Com a decisão, o Ministério da Saúde da era petista retoma estratégia da gestão do ex-ministro José Serra (PSDB) que teve repercussão internacional.
O licenciamento compulsório está previsto na Lei de Patentes brasileira, de 1996, em casos em que houver abuso econômico ou venda por um período longo com ausência de produção local.
A partir de 2000, o ex-ministro Serra fez ameaças sucessivas aos laboratórios que produzem remédios para o coquetel anti-HIV, obteve descontos e a quebra de patentes não se concretizou. ONGs do mundo inteiro apoiaram a ação, assim como os governos de outros países.

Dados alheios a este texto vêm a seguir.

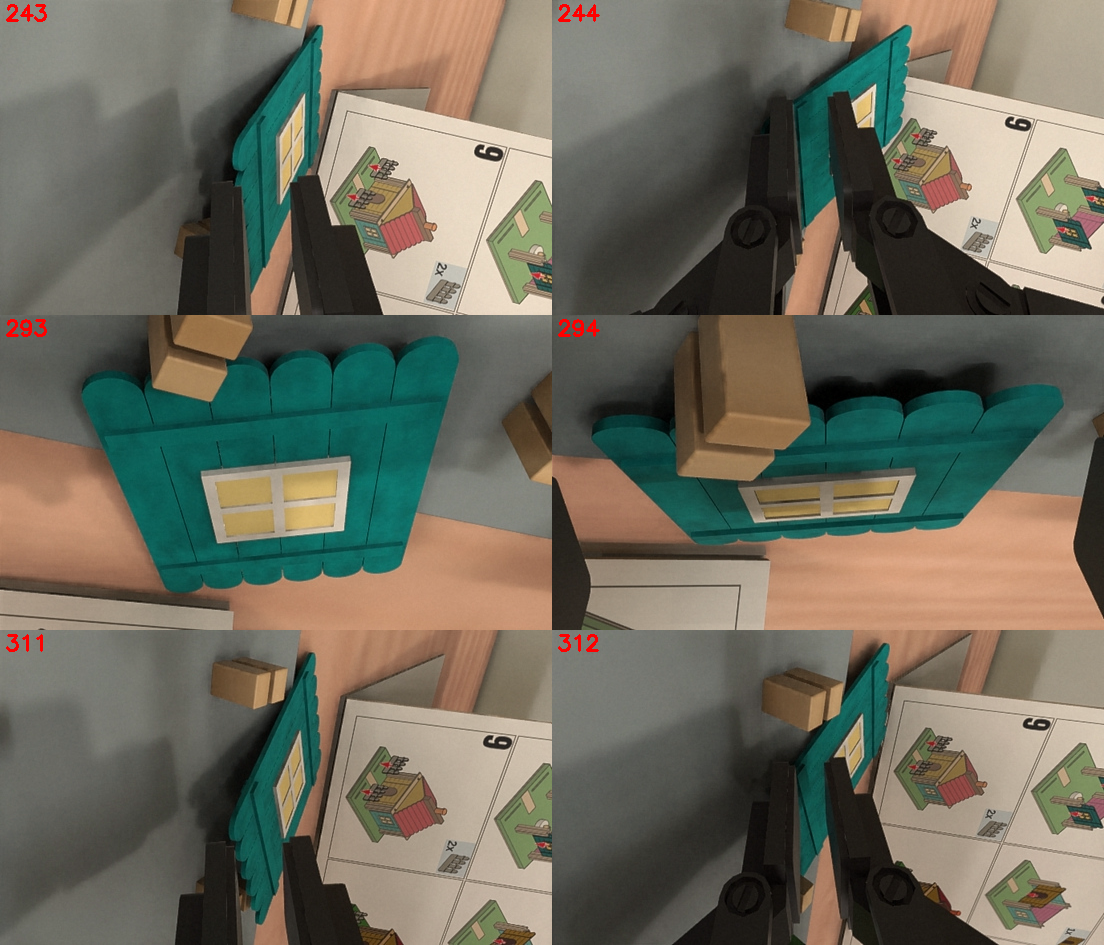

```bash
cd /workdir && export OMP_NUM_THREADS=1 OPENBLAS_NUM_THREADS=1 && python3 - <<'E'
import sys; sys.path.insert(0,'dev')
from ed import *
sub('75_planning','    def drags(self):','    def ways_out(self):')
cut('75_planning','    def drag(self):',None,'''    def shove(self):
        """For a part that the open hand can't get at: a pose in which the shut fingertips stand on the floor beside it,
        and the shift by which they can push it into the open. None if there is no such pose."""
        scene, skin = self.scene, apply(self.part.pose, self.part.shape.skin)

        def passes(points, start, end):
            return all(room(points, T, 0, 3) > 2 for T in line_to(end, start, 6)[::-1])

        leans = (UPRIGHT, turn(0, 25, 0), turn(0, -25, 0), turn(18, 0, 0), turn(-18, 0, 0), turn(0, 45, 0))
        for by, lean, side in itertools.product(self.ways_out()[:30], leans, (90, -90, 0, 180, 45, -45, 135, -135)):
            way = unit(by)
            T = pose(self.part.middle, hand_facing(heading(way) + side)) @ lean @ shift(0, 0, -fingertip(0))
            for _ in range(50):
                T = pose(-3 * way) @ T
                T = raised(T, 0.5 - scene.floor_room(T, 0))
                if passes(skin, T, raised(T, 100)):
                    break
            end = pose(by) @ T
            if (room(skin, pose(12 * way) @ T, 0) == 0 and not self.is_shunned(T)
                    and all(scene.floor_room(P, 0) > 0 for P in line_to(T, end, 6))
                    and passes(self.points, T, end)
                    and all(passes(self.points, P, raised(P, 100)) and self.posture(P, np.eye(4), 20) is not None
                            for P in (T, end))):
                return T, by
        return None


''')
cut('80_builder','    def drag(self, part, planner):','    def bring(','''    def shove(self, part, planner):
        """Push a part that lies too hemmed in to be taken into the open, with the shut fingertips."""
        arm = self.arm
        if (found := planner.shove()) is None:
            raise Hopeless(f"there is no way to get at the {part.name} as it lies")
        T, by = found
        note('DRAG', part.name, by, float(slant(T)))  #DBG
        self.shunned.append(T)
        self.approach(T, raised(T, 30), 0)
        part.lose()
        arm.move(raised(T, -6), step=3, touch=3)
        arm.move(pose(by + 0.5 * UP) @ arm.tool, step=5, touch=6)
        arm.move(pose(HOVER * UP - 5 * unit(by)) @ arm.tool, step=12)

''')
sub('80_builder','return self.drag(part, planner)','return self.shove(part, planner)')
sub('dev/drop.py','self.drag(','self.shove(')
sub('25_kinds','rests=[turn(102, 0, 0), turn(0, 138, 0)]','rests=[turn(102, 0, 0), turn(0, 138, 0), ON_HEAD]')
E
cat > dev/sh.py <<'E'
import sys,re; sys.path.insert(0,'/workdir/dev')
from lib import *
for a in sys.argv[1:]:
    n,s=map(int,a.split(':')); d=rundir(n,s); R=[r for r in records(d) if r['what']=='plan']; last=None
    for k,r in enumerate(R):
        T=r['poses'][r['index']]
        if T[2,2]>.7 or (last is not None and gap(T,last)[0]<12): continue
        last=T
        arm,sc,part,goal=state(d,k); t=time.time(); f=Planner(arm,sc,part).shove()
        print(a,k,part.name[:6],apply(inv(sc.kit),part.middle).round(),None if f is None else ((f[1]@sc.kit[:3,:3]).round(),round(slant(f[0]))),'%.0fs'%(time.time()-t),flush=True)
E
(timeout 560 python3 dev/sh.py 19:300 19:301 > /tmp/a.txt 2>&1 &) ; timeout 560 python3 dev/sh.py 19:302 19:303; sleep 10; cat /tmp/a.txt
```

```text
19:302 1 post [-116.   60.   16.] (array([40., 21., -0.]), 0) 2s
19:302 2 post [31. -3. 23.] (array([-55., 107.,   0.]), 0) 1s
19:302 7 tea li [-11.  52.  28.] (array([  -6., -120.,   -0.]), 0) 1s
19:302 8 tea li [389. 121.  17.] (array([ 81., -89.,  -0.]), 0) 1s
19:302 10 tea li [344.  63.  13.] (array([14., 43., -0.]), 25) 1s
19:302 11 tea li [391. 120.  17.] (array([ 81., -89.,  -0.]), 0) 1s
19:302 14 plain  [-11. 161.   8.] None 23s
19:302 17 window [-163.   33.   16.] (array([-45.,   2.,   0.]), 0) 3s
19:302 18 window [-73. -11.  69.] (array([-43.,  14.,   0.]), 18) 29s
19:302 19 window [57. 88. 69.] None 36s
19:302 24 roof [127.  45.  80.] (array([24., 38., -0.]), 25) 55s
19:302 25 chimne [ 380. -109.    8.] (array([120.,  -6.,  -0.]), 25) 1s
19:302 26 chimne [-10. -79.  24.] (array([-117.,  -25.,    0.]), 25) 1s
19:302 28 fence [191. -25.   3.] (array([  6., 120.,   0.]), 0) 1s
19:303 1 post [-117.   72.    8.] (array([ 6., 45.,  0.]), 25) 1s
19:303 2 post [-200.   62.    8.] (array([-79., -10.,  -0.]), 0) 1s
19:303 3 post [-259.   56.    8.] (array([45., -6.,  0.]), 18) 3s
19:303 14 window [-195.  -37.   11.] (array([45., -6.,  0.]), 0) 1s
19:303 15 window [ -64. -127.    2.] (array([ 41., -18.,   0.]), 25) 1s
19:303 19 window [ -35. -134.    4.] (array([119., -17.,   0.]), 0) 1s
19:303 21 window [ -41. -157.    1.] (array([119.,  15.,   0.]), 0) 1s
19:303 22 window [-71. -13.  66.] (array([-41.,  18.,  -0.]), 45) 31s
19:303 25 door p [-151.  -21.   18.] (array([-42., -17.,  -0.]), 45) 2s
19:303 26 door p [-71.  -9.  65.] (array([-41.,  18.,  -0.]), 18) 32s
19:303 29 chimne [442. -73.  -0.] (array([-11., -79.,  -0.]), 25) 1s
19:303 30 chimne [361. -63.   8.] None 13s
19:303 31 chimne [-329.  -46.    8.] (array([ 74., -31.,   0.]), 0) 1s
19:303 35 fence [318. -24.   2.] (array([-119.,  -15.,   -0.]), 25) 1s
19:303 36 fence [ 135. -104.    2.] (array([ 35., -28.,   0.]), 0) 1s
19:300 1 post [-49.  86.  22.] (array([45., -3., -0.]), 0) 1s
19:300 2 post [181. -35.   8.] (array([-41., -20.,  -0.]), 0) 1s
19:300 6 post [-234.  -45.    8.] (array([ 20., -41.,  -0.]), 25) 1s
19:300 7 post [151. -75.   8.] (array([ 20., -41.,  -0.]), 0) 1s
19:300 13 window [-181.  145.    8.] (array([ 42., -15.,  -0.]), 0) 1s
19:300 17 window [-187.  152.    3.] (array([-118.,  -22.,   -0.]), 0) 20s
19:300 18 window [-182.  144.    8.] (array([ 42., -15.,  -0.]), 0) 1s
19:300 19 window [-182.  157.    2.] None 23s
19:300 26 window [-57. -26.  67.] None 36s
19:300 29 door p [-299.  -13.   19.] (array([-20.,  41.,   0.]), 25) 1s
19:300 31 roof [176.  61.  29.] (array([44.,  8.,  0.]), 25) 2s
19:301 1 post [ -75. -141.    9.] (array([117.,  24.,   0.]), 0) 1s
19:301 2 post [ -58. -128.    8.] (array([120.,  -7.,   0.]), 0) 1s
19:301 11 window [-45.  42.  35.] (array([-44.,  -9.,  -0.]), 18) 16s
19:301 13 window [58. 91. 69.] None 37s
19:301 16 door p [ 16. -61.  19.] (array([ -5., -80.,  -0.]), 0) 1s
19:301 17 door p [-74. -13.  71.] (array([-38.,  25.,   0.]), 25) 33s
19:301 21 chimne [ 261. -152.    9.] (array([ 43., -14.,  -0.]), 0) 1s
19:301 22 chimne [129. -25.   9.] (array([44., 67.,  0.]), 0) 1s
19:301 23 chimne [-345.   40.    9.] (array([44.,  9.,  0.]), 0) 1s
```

Os EUA chegaram a levar a questão ao fórum máximo de arbitragem, a OMC (Organização Mundial do Comércio), que entendeu que a legislação brasileira não fere o Trips, acordo internacional sobre direitos de propriedade intelectual. O Trips prevê o licenciamento compulsório para os casos de emergência nacional.
A indústria farmacêutica teme uma redução de preços no Brasil justamente por causa do risco de um "efeito dominó", de que a decisão abra precedente e afete os lucros do setor em escala global. O programa de combate à Aids brasileiro é considerado modelo pelos organismos internacionais e assumiu a liderança em processos de negociação.
ONGs ligadas à área defendem que o governo cumpra a ameaça.
"Quebrar definitivamente as patentes é a única forma de seguir com essa política, pois não dispomos de dinheiro e o número de doentes de Aids aumenta a cada dia no Brasil", diz Mário Scheffer, diretor do Pela Vidda/São Paulo.